Wednesday, March 11

Oil prices volatile amid calls to use strategic crude reserves


Oil prices swung sharply on Wednesday morning after a cargo ship was hit in the Strait of Hormuz and reports emerged that the International Energy Agency had proposed the largest ever release of strategic oil reserves.

Brent crude (BZ=F) futures rose 1.2% to $86.32 a barrel , having surged past $100 a barrel on Monday morning, while West Texas Intermediate (CL=F) climbed 2.2% to $85.31 at the time of writing.

The international benchmark, dropped as far as 1.8% towards $86 a barrel but also rose as much as 3.7% to $91 overnight as Israel and Iran exchanged fire, with Tehran targeting the region’s oil industry and infrastructure.

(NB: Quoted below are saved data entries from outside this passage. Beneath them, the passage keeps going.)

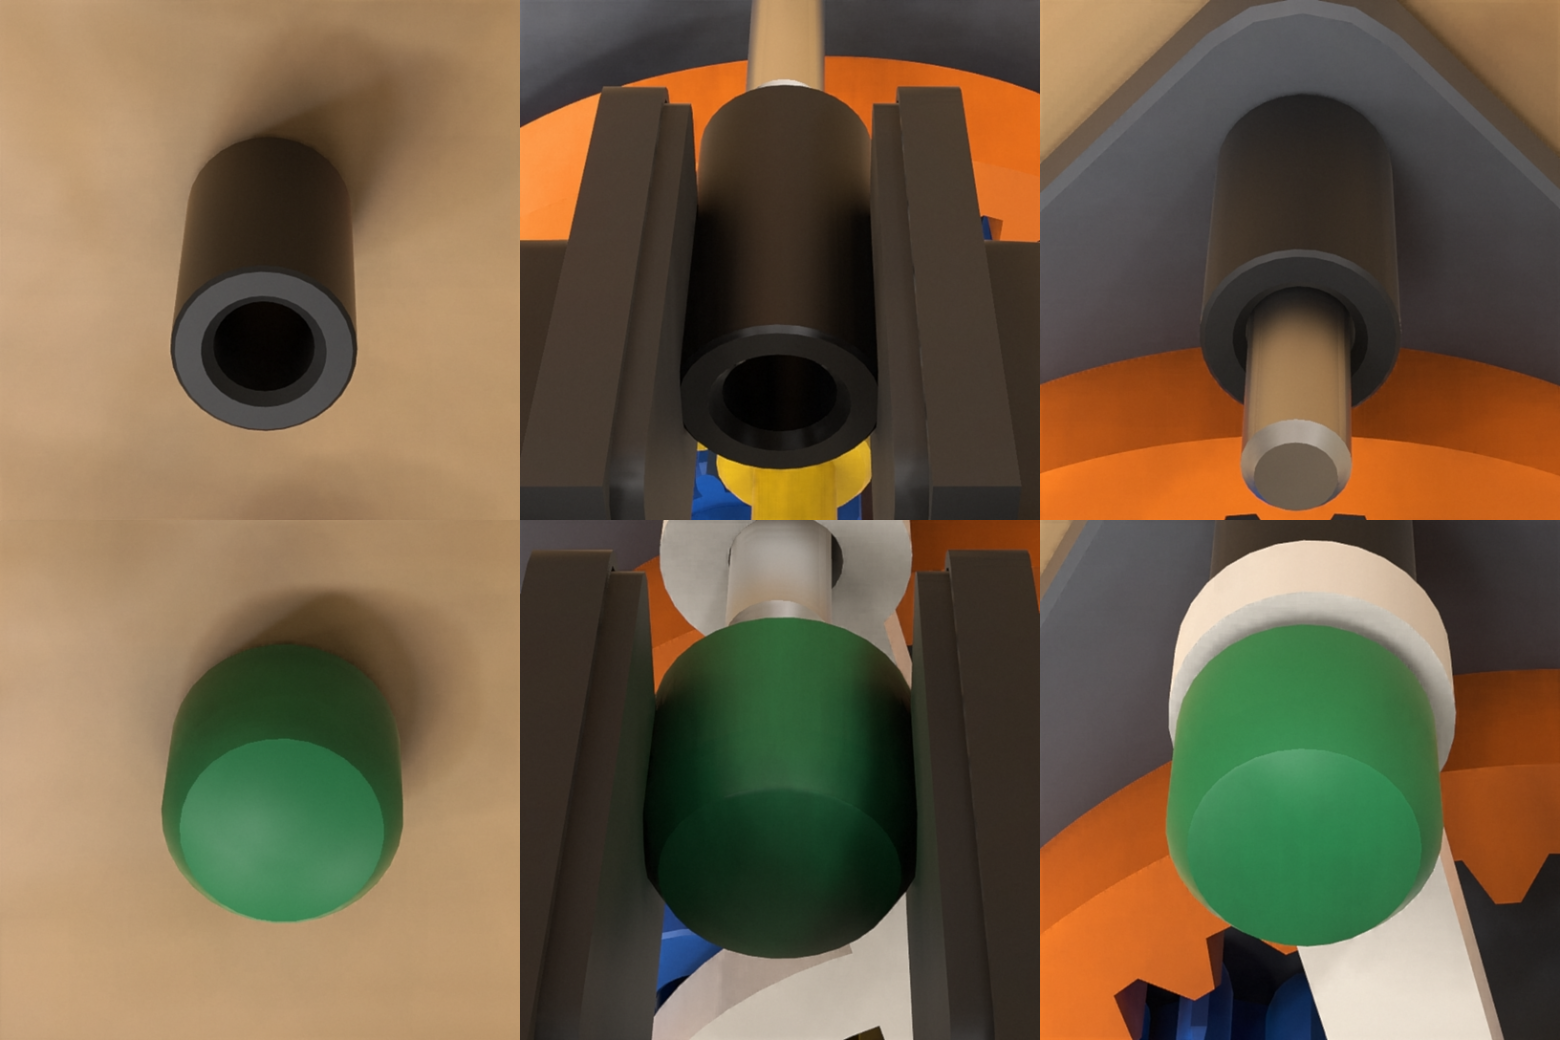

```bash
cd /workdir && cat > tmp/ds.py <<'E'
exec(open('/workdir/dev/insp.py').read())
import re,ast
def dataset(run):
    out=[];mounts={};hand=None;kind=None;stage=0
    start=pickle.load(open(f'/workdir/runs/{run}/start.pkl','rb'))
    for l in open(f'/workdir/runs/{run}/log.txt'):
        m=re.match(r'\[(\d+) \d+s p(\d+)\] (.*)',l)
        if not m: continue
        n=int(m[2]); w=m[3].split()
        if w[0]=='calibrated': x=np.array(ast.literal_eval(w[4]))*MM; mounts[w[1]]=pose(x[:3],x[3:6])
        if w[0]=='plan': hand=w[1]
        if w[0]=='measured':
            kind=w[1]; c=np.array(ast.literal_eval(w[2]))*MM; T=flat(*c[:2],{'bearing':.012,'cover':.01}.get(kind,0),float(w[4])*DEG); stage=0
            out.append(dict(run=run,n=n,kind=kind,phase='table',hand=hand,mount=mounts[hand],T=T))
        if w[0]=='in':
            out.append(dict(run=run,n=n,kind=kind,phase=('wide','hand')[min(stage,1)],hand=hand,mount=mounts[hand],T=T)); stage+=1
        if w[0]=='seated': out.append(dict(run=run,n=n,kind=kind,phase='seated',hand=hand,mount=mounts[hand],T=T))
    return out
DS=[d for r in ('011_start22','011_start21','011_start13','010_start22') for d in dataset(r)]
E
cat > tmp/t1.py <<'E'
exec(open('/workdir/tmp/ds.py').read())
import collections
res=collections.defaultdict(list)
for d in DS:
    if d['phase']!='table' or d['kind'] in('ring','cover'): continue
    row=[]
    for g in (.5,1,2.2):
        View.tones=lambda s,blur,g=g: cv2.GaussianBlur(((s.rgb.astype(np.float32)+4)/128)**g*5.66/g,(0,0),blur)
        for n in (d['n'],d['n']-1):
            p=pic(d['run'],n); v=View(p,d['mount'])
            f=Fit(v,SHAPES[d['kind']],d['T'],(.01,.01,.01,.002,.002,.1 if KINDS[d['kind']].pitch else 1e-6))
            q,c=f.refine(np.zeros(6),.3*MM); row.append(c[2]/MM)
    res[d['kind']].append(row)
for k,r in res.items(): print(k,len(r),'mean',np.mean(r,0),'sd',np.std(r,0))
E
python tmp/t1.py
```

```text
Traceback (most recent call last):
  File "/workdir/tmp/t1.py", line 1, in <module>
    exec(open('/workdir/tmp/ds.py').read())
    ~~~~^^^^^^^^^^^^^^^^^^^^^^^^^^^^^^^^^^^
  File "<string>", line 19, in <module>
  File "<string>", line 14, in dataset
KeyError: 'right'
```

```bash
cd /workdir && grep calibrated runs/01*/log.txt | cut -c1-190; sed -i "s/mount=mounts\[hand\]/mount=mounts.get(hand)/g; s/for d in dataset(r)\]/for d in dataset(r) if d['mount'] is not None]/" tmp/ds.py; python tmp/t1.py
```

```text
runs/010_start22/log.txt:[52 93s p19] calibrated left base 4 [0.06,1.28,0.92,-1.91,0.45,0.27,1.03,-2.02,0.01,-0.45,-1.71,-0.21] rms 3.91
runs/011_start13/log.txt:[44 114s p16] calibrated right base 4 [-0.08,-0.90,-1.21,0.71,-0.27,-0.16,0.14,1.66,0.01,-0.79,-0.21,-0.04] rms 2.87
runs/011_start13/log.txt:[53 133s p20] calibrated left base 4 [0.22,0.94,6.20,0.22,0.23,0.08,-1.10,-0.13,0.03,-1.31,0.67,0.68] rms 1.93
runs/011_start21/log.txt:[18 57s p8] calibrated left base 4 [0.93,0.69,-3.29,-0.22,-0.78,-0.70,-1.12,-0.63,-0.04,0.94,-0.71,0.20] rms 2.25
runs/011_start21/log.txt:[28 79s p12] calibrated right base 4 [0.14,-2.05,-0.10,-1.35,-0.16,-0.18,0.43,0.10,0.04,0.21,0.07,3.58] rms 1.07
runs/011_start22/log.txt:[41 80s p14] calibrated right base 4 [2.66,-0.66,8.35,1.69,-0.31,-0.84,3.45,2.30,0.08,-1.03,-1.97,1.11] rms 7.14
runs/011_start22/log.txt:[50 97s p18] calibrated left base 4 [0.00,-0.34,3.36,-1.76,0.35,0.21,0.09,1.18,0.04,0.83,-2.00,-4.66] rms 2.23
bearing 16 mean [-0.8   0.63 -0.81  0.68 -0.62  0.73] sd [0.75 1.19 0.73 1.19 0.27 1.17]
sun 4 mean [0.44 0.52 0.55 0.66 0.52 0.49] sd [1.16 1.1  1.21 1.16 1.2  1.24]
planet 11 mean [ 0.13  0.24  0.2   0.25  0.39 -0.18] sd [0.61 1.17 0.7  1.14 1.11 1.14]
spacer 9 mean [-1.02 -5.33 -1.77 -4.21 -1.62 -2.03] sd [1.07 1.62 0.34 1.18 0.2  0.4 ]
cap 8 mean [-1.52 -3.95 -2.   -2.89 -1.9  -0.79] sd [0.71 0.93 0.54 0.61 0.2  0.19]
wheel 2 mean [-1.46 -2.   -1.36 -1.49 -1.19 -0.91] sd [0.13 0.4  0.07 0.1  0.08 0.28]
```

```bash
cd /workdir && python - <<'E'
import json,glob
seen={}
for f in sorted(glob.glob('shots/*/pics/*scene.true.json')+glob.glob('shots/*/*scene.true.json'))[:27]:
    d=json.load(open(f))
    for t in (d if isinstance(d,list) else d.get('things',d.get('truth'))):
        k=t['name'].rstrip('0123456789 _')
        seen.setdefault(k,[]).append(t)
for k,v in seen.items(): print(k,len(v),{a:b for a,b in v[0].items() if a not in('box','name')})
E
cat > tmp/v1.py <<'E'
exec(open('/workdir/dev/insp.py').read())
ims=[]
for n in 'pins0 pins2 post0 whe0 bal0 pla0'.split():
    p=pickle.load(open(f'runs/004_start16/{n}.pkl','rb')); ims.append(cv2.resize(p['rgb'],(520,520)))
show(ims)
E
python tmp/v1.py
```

Western nations are expected to decide later on Wednesday on the International Energy Agency’s (IEA) proposal to carry out the largest release of oil reserves in its history to bring down crude prices that have soared during the US-Israel war, according to the Wall Street Journal. The G7 ministers have said they support in principle the use of strategic reserves.

Read more: Markets lower and oil prices up as US says it ‘eliminated’ 16 Iranian mine-laying ships

Kerstin Hottner, Vontobel Asset Management’s head of commodities, said: “Several major questions loom over the oil market’s trajectory. Chief among them is the timing of safe passage for vessels through the Strait of Hormuz, a critical chokepoint for global oil supply.”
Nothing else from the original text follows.